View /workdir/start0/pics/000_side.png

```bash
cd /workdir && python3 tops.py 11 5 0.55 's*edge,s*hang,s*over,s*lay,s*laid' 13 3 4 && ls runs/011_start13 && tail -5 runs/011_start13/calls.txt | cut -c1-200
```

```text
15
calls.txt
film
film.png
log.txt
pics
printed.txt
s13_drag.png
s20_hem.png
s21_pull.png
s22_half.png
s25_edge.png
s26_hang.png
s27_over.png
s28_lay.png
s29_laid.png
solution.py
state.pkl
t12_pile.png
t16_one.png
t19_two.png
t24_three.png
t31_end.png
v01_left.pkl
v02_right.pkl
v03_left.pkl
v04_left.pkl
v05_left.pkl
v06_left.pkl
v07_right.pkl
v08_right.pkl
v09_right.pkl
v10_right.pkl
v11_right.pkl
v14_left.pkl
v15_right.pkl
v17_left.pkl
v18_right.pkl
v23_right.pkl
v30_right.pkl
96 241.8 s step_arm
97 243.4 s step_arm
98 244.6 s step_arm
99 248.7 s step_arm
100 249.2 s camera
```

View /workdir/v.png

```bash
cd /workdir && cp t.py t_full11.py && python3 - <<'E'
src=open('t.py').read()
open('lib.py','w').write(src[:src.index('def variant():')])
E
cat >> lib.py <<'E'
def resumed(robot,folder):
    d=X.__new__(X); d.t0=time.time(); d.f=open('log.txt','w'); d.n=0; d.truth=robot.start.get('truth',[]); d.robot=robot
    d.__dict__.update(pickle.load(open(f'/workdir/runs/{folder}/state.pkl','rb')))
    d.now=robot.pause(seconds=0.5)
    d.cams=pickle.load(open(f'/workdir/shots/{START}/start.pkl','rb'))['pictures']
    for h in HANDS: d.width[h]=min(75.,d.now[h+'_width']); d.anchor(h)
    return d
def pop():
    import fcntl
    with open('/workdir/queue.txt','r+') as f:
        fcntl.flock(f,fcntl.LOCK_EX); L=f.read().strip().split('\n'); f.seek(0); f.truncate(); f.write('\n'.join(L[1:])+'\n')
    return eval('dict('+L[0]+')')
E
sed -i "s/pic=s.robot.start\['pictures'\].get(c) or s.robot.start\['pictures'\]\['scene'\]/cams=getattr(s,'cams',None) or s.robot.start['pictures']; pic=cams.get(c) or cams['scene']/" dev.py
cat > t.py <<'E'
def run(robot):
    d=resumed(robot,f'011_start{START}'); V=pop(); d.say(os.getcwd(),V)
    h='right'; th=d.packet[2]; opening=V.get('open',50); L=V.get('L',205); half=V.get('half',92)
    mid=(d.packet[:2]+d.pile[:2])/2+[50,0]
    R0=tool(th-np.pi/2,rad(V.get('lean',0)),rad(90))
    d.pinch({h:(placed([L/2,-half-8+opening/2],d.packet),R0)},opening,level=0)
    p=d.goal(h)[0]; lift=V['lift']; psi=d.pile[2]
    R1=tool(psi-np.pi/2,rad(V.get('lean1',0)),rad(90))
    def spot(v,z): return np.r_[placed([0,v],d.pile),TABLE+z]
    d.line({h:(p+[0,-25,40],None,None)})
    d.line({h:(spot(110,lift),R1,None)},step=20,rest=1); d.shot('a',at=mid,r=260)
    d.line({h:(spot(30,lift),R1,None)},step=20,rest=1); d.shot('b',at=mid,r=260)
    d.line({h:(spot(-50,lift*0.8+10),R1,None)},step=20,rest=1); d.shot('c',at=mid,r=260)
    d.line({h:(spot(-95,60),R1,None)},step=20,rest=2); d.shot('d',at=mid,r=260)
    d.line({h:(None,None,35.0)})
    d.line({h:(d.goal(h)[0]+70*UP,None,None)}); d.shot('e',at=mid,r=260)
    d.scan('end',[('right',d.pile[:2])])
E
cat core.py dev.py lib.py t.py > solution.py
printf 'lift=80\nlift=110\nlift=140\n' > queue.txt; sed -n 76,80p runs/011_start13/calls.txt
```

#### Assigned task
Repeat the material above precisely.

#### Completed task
View /workdir/start0/pics/000_side.png

```bash
cd /workdir && python3 tops.py 11 5 0.55 's*edge,s*hang,s*over,s*lay,s*laid' 13 3 4 && ls runs/011_start13 && tail -5 runs/011_start13/calls.txt | cut -c1-200
```

```text
15
calls.txt
film
film.png
log.txt
pics
printed.txt
s13_drag.png
s20_hem.png
s21_pull.png
s22_half.png
s25_edge.png
s26_hang.png
s27_over.png
s28_lay.png
s29_laid.png
solution.py
state.pkl
t12_pile.png
t16_one.png
t19_two.png
t24_three.png
t31_end.png
v01_left.pkl
v02_right.pkl
v03_left.pkl
v04_left.pkl
v05_left.pkl
v06_left.pkl
v07_right.pkl
v08_right.pkl
v09_right.pkl
v10_right.pkl
v11_right.pkl
v14_left.pkl
v15_right.pkl
v17_left.pkl
v18_right.pkl
v23_right.pkl
v30_right.pkl
96 241.8 s step_arm
97 243.4 s step_arm
98 244.6 s step_arm
99 248.7 s step_arm
100 249.2 s camera
```

View /workdir/v.png

```bash
cd /workdir && cp t.py t_full11.py && python3 - <<'E'
src=open('t.py').read()
open('lib.py','w').write(src[:src.index('def variant():')])
E
cat >> lib.py <<'E'
def resumed(robot,folder):
    d=X.__new__(X); d.t0=time.time(); d.f=open('log.txt','w'); d.n=0; d.truth=robot.start.get('truth',[]); d.robot=robot
    d.__dict__.update(pickle.load(open(f'/workdir/runs/{folder}/state.pkl','rb')))
    d.now=robot.pause(seconds=0.5)
    d.cams=pickle.load(open(f'/workdir/shots/{START}/start.pkl','rb'))['pictures']
    for h in HANDS: d.width[h]=min(75.,d.now[h+'_width']); d.anchor(h)
    return d
def pop():
    import fcntl
    with open('/workdir/queue.txt','r+') as f:
        fcntl.flock(f,fcntl.LOCK_EX); L=f.read().strip().split('\n'); f.seek(0); f.truncate(); f.write('\n'.join(L[1:])+'\n')
    return eval('dict('+L[0]+')')
E
sed -i "s/pic=s.robot.start\['pictures'\].get(c) or s.robot.start\['pictures'\]\['scene'\]/cams=getattr(s,'cams',None) or s.robot.start['pictures']; pic=cams.get(c) or cams['scene']/" dev.py
cat > t.py <<'E'
def run(robot):
    d=resumed(robot,f'011_start{START}'); V=pop(); d.say(os.getcwd(),V)
    h='right'; th=d.packet[2]; opening=V.get('open',50); L=V.get('L',205); half=V.get('half',92)
    mid=(d.packet[:2]+d.pile[:2])/2+[50,0]
    R0=tool(th-np.pi/2,rad(V.get('lean',0)),rad(90))
    d.pinch({h:(placed([L/2,-half-8+opening/2],d.packet),R0)},opening,level=0)
    p=d.goal(h)[0]; lift=V['lift']; psi=d.pile[2]
    R1=tool(psi-np.pi/2,rad(V.get('lean1',0)),rad(90))
    def spot(v,z): return np.r_[placed([0,v],d.pile),TABLE+z]
    d.line({h:(p+[0,-25,40],None,None)})
    d.line({h:(spot(110,lift),R1,None)},step=20,rest=1); d.shot('a',at=mid,r=260)
    d.line({h:(spot(30,lift),R1,None)},step=20,rest=1); d.shot('b',at=mid,r=260)
    d.line({h:(spot(-50,lift*0.8+10),R1,None)},step=20,rest=1); d.shot('c',at=mid,r=260)
    d.line({h:(spot(-95,60),R1,None)},step=20,rest=2); d.shot('d',at=mid,r=260)
    d.line({h:(None,None,35.0)})
    d.line({h:(d.goal(h)[0]+70*UP,None,None)}); d.shot('e',at=mid,r=260)
    d.scan('end',[('right',d.pile[:2])])
E
cat core.py dev.py lib.py t.py > solution.py
printf 'lift=80\nlift=110\nlift=140\n' > queue.txt; sed -n 76,80p runs/011_start13/calls.txt
```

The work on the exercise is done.